First, a review of our ILYBYGTH reflections about culture-wars and Turkey Day:

Today, let’s consider a more fundamental idea: Thanksgiving gives us a chance to see how public schools really function and why they serve so often as lightning rods for culture-war kerfuffles. Thanksgiving dinner might just be the best analogy for the way our schools work.

Because we know they don’t work the way anyone really wants them to.

For generations, progressive activists and intellectuals have dreamed of schools that would transform society. To pick just one example from my recent book, in the 1930s Harold Rugg at Teachers College Columbia hoped his new textbooks would transform America’s kids into thoughtful authentic small-d democrats. The books would encourage students to ask fundamental questions about power and political transparency. They would help young people see that true social justice would come from a healthy transformation of society, with power devolved to the people instead of to plutocrats.

For their part, generations of conservative activists have tried to create schools that would do something very different. There is no single, simple, definition of “conservatism,” of course, but by and large, as I also argue in my recent book, activists have promoted a vision of schooling as the place to teach kids the best of America’s traditions.

As one conservative intellectual asked during a turbulent 1970s school boycott,

Does not the Judeo-Christian culture that has made the United States the envy of the world provide a value system that is worth preserving?

Other conservatives shared this vision. Max Rafferty, one-time superintendent of public instruction in California and popular syndicated columnist, yearned for a golden age when

the main job of the schools was to transmit from generation to generation the cultural heritage of Western civilization.

Max Rafferty was never satisfied. Schools, he thought, failed in their proper job as the distributor of cultural treasures.

Harold Rugg wasn’t happy either. Neither he nor his progressive colleagues in the “Social Frontier” group ever succeeded in using the schools to “build a new social order.”

Why not? Because schools will not fulfill either progressive or conservative dreams. They are not distribution points for ideological imperatives. They are not outposts of thoughtful civilization scattered among a hillbilly hinterland.

Instead, it will help us all to think about schools as a sort of Thanksgiving dinner. At a Thanksgiving dinner, people of all sorts gather together to eat. Friends, family, co-workers, neighbors. Unless you’re lucky enough to escape to an undisclosed location in scenic upstate New York with only a few beloved family members and a dog, you will likely sit at a table with people with whom you don’t share much in common, intellectually.
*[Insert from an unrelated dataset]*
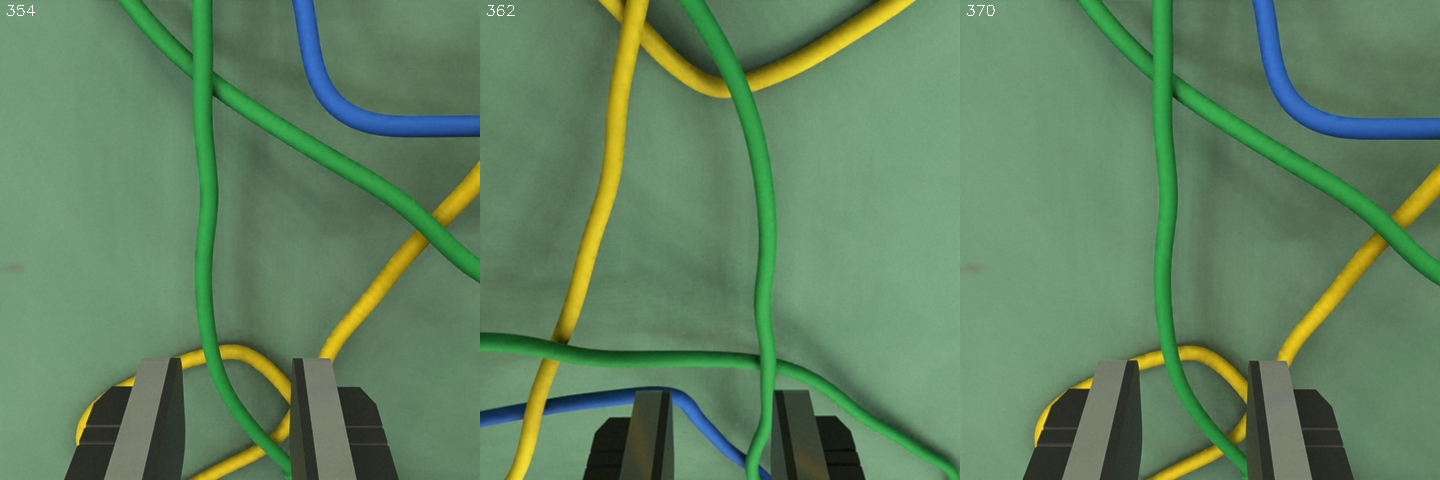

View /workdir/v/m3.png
In every family, you are likely to find some ardent conservatives and some earnest progressives. You are likely to find strong feelings about issues such as abortion, same-sex marriage, evolution, and etc.

That’s why—until the booze kicks in, at least—most Thanksgiving dinners tend to stick with safe topics. We know we can disagree about football, for example. If my Green Bay Packers lose to the horrible Chicago Bears, my cousin knows he can tease me about that.

But we can’t disagree, out loud, at least, about things that really matter to us. If I have an imaginary uncle, for example, who thinks same-sex marriage means opening the door to pederasty and apocalypse, he knows he can’t tease me about it. Our disagreement on that issue won’t be something we can both just laugh about.

So our Thanksgiving dinner conversations, we hope, stick to fairly humdrum topics.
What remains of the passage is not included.